Laut dem Statistischen Bundesamt ist das deutsche Handelsbilanzdefizit mit China 2025 auf die Rekordhöhe von 89,3 Milliarden Euro gestiegen. "Die stark unterbewertete chinesische Währung ist ein weiteres Instrument von Chinas Industriepolitik, um einheimischen Unternehmen einen erheblichen Wettbewerbsvorteil zu verschaffen", betonte Matthes. So habe der Euro gegenüber dem Yuan seit Anfang 2020 real um mehr als 40 Prozent aufgewertet. Ein niedrig bewerteter Yuan macht für China Ausfuhren billiger und Einfuhren teurer.

Zudem nehme der Druck der chinesischen Regierung auf deutsche und europäische Betriebe zu, stärker vor Ort zu produzieren und Zulieferungen aus China zu beziehen, erklärte der IW-Experte. Die Unternehmen täten dies zunehmend, da ihnen sonst der Marktzugang beträchtlich erschwert zu werden drohe. "Das bedeutet, dass Exporte durch Fertigungen in China ersetzt werden", sagte Matthes.

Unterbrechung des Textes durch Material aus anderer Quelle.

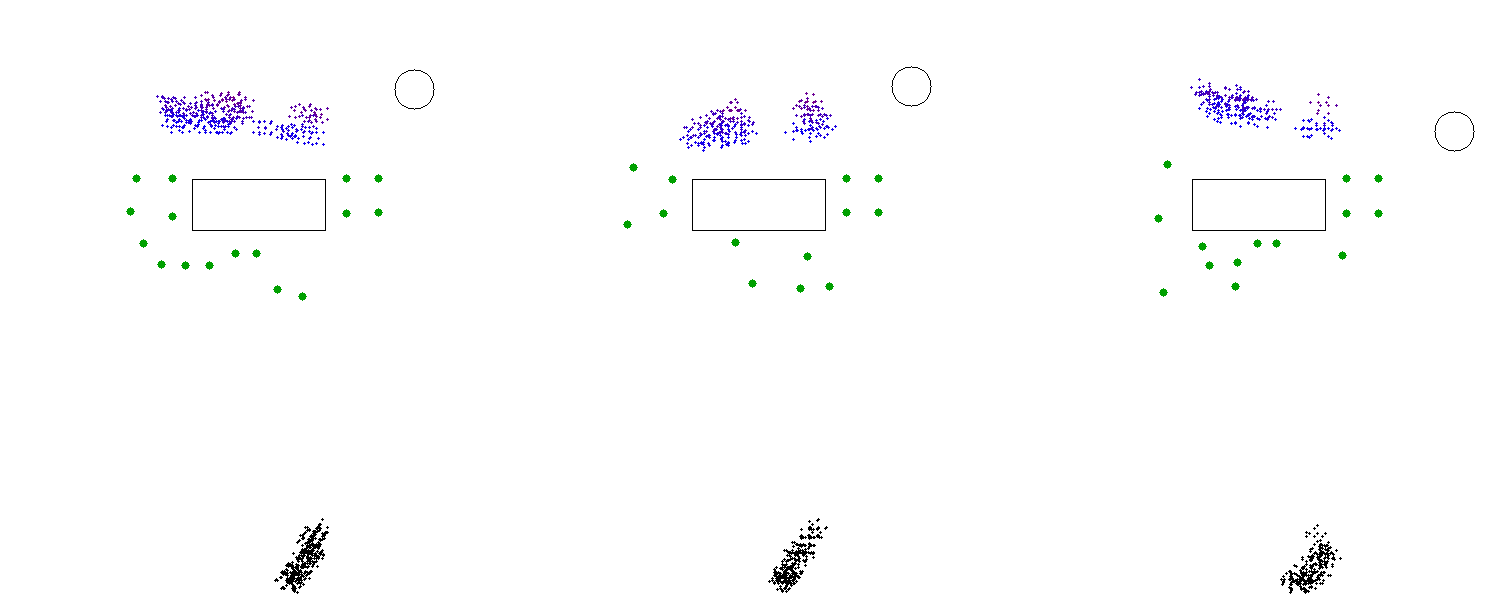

Fast zehn Monate nach seinem Amtsantritt reist Merz am Dienstag zu einem dreitägigen Besuch nach China. Dabei wird er von einer großen Wirtschaftsdelegation begleitet. Unter ihnen sind auch Vertreter wichtiger deutscher Autobauer. China hatte im vergangenen Jahr die USA als wichtigster Handelspartner Deutschlands abgelöst.

Der Kanzler soll in Peking zunächst am Mittwoch von Ministerpräsident Li Qiang empfangen werden, kündigte Vize-Regierungssprecher Sebastian Hille in Berlin an. Danach sei ein Gespräch und Abendessen mit dem chinesischen Staatspräsidenten Xi Jinping geplant. Im Mittelpunkt der Gespräche stehen laut Hille "die bilateralen Beziehungen sowie wirtschaftliche und sicherheitspolitische Fragen".